Yuan Wei, Yan Jiaqin, Liu Hongtao, Li Ling, Wu BoWen, Guo Can, Zhang Mingzhi
Department of Oncology, The First Affiliated Hospital of Zhengzhou University, Zhengzhou, China.
The Academy of Medical Sciences, Zhengzhou University, Zhengzhou, China.
Pathol Oncol Res. 2021 Apr 1;27:589662. doi: 10.3389/pore.2021.589662. eCollection 2021.
Esophageal cancer (ESCA) is a commonly occurring cancer worldwide with poor survival and limited therapeutic options. Due to the lack of biomarkers that facilitate early detection, its treatment remains a great challenge. This study aims at identifying the tumor microenvironment (TME)-related genes, which might affect prognosis and accelerate clinical treatment for ESCA patients. We integrated the expression profiles from ESCA patients in The Cancer Genome Atlas. Then, we determined the stromal and immune scores of each sample using the R package. The Gene Expression Omnibus database was used to validate the expression profile of the key genes. Tumor mutational burden showed a significant difference between the groups of ESCA patients with high and low ESTIMATE scores. We identified 859 intersection genes among patients with different immune and stromal scores. Moreover, gene ontology analysis demonstrated that these 859 intersection genes were closely related to adaptive immune response and regulation of lymphocyte activation. Kyoto Encyclopedia of Genes and Genomes showed the enrichment of cytokine-cytokine receptor interaction and chemokine signaling pathway in the TME. Furthermore, the protein-protein interaction network consisted of 175 nodes. We selected 35 hub genes, including ITGAM, CXCL10, CCR2, CCR5, and CCR1. Of these, 23 intersection genes predicted the overall survival rate. C1QA and FCER1G correlated with overall survival of the ESCA patients in the two databases. We identified a set of stromal and immune score-related prognostic differentially expressed genes that could influence the complexity of the TME. C1QA and FCER1G were identified and validated with respect to their role in the progression of ESCA.

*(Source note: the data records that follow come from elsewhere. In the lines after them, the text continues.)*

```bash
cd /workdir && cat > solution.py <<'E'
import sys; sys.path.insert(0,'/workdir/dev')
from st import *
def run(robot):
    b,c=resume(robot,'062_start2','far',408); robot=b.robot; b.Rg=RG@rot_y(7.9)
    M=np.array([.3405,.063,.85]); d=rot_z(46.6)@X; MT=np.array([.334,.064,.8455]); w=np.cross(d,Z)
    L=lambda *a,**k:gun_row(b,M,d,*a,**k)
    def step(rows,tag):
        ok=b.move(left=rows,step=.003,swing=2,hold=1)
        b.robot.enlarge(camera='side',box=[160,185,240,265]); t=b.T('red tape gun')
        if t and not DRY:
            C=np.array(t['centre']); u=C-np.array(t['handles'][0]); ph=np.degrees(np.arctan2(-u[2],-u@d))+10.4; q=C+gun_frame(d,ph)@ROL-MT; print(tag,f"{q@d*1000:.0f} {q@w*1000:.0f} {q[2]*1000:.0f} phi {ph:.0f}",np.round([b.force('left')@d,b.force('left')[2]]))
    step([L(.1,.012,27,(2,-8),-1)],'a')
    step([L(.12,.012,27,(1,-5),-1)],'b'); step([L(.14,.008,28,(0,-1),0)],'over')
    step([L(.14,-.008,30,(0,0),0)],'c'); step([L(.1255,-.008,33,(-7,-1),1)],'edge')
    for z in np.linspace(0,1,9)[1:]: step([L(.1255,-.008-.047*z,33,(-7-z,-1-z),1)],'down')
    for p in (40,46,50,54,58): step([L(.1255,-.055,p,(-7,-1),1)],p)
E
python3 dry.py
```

食管癌(ESCA)是全球常见的癌症,生存率低且治疗选择有限。由于缺乏有助于早期检测的生物标志物,其治疗仍然是一个巨大的挑战。本研究旨在识别可能影响食管癌患者预后并加速临床治疗的肿瘤微环境(TME)相关基因。我们整合了癌症基因组图谱中食管癌患者的表达谱。然后,我们使用R包确定每个样本的基质和免疫评分。利用基因表达综合数据库验证关键基因的表达谱。肿瘤突变负担在高ESTIMATE评分和低ESTIMATE评分的食管癌患者组之间存在显著差异。我们在具有不同免疫和基质评分的患者中鉴定出859个交集基因。此外,基因本体分析表明,这859个交集基因与适应性免疫反应和淋巴细胞激活调节密切相关。京都基因与基因组百科全书显示TME中细胞因子-细胞因子受体相互作用和趋化因子信号通路的富集。此外,蛋白质-蛋白质相互作用网络由175个节点组成。我们选择了35个枢纽基因,包括整合素αM(ITGAM)、趋化因子CXCL10、趋化因子受体2(CCR2)、趋化因子受体5(CCR5)和趋化因子受体1(CCR1)。其中,23个交集基因可预测总生存率。补体C1q亚基A(C1QA)和高亲和力IgE受体γ链(FCER1G)在两个数据库中均与食管癌患者的总生存率相关。我们鉴定出一组与基质和免疫评分相关的预后差异表达基因,它们可能影响TME的复杂性。鉴定并验证了C1QA和FCER1G在食管癌进展中的作用。